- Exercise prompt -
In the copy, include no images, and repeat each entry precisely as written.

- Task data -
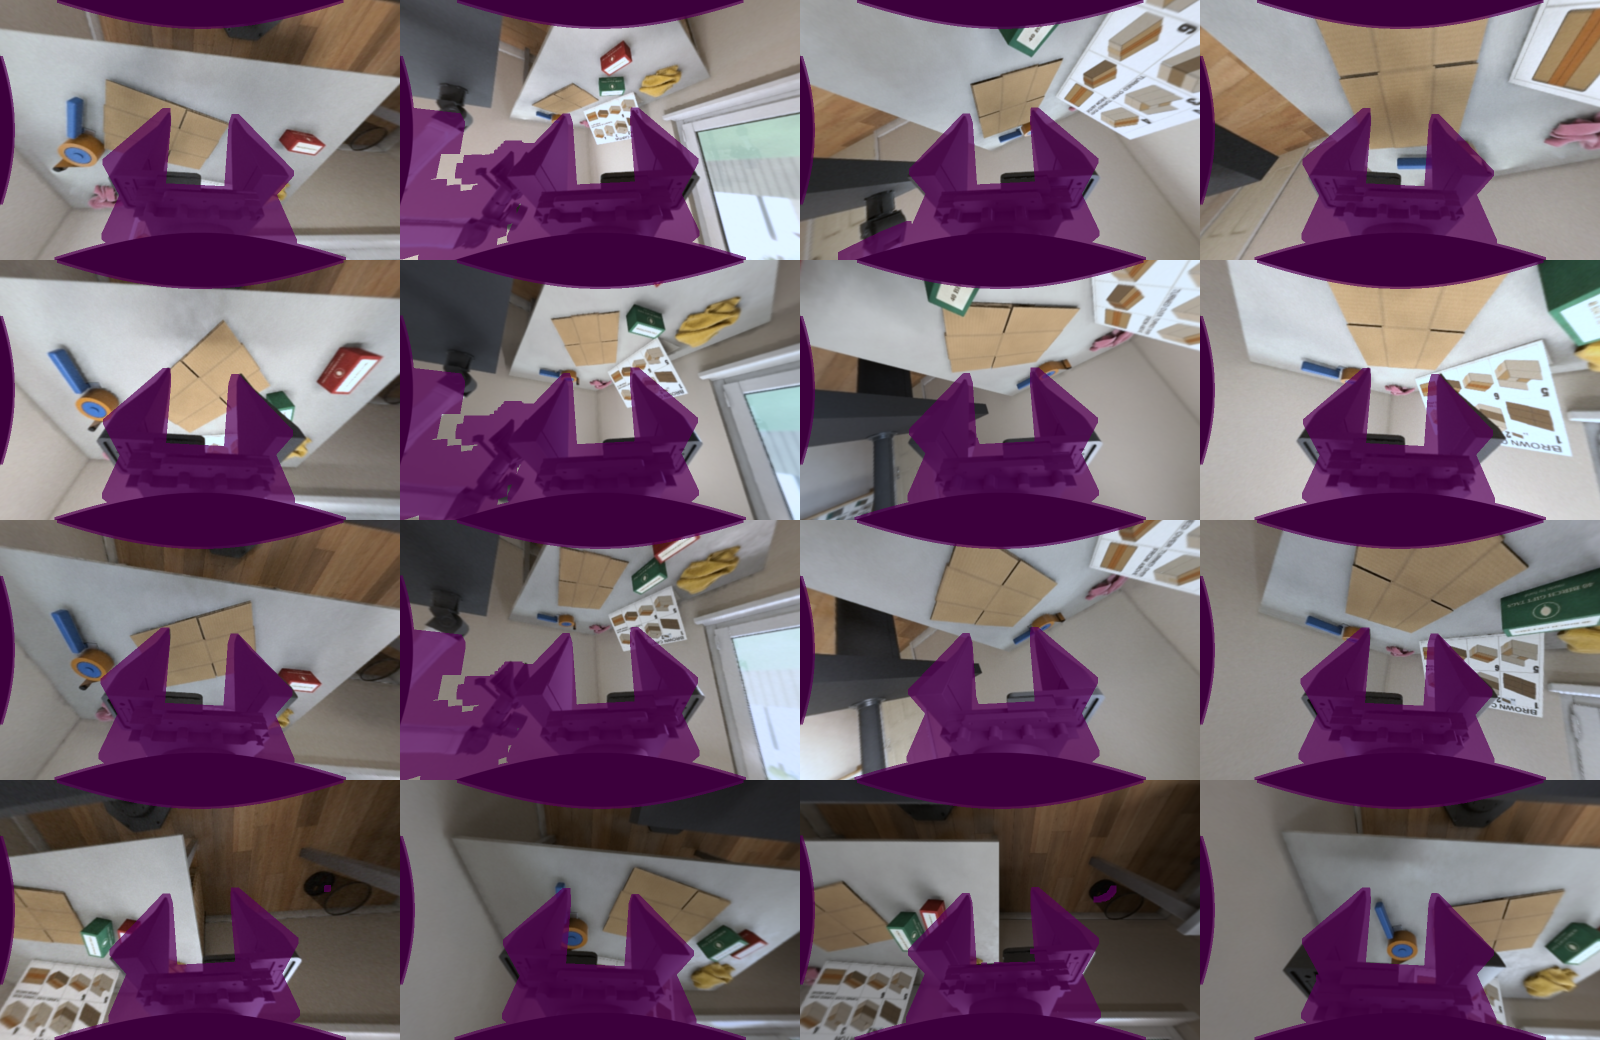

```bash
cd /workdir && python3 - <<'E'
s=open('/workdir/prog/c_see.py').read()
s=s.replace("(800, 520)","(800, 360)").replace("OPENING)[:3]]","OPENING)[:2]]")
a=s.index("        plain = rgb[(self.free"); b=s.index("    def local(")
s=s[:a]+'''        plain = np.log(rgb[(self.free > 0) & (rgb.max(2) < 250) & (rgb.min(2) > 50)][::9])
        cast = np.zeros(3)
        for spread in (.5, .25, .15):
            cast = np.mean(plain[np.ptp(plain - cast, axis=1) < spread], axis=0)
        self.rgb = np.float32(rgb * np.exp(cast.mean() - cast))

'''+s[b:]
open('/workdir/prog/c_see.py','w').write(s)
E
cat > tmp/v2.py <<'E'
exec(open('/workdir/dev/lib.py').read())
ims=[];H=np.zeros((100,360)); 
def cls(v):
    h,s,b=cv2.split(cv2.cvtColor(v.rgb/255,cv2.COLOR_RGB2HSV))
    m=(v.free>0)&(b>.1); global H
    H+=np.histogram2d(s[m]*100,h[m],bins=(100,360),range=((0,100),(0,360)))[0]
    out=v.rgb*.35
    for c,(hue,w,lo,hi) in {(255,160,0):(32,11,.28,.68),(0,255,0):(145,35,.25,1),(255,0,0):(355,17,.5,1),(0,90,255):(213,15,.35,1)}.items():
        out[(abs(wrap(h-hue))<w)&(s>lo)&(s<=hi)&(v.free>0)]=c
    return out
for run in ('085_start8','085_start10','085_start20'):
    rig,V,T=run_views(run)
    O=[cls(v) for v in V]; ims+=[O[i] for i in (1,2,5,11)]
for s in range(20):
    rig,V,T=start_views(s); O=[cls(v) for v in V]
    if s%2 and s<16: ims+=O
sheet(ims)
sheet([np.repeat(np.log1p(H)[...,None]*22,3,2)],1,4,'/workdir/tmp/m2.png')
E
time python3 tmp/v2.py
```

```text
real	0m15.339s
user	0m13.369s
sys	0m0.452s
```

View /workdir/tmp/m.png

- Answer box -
```bash
cd /workdir && python3 - <<'E'
s=open('/workdir/prog/c_see.py').read()
s=s.replace("(800, 520)","(800, 360)").replace("OPENING)[:3]]","OPENING)[:2]]")
a=s.index("        plain = rgb[(self.free"); b=s.index("    def local(")
s=s[:a]+'''        plain = np.log(rgb[(self.free > 0) & (rgb.max(2) < 250) & (rgb.min(2) > 50)][::9])
        cast = np.zeros(3)
        for spread in (.5, .25, .15):
            cast = np.mean(plain[np.ptp(plain - cast, axis=1) < spread], axis=0)
        self.rgb = np.float32(rgb * np.exp(cast.mean() - cast))

'''+s[b:]
open('/workdir/prog/c_see.py','w').write(s)
E
cat > tmp/v2.py <<'E'
exec(open('/workdir/dev/lib.py').read())
ims=[];H=np.zeros((100,360)); 
def cls(v):
    h,s,b=cv2.split(cv2.cvtColor(v.rgb/255,cv2.COLOR_RGB2HSV))
    m=(v.free>0)&(b>.1); global H
    H+=np.histogram2d(s[m]*100,h[m],bins=(100,360),range=((0,100),(0,360)))[0]
    out=v.rgb*.35
    for c,(hue,w,lo,hi) in {(255,160,0):(32,11,.28,.68),(0,255,0):(145,35,.25,1),(255,0,0):(355,17,.5,1),(0,90,255):(213,15,.35,1)}.items():
        out[(abs(wrap(h-hue))<w)&(s>lo)&(s<=hi)&(v.free>0)]=c
    return out
for run in ('085_start8','085_start10','085_start20'):
    rig,V,T=run_views(run)
    O=[cls(v) for v in V]; ims+=[O[i] for i in (1,2,5,11)]
for s in range(20):
    rig,V,T=start_views(s); O=[cls(v) for v in V]
    if s%2 and s<16: ims+=O
sheet(ims)
sheet([np.repeat(np.log1p(H)[...,None]*22,3,2)],1,4,'/workdir/tmp/m2.png')
E
time python3 tmp/v2.py
```

```text
real	0m15.339s
user	0m13.369s
sys	0m0.452s
```

View /workdir/tmp/m.png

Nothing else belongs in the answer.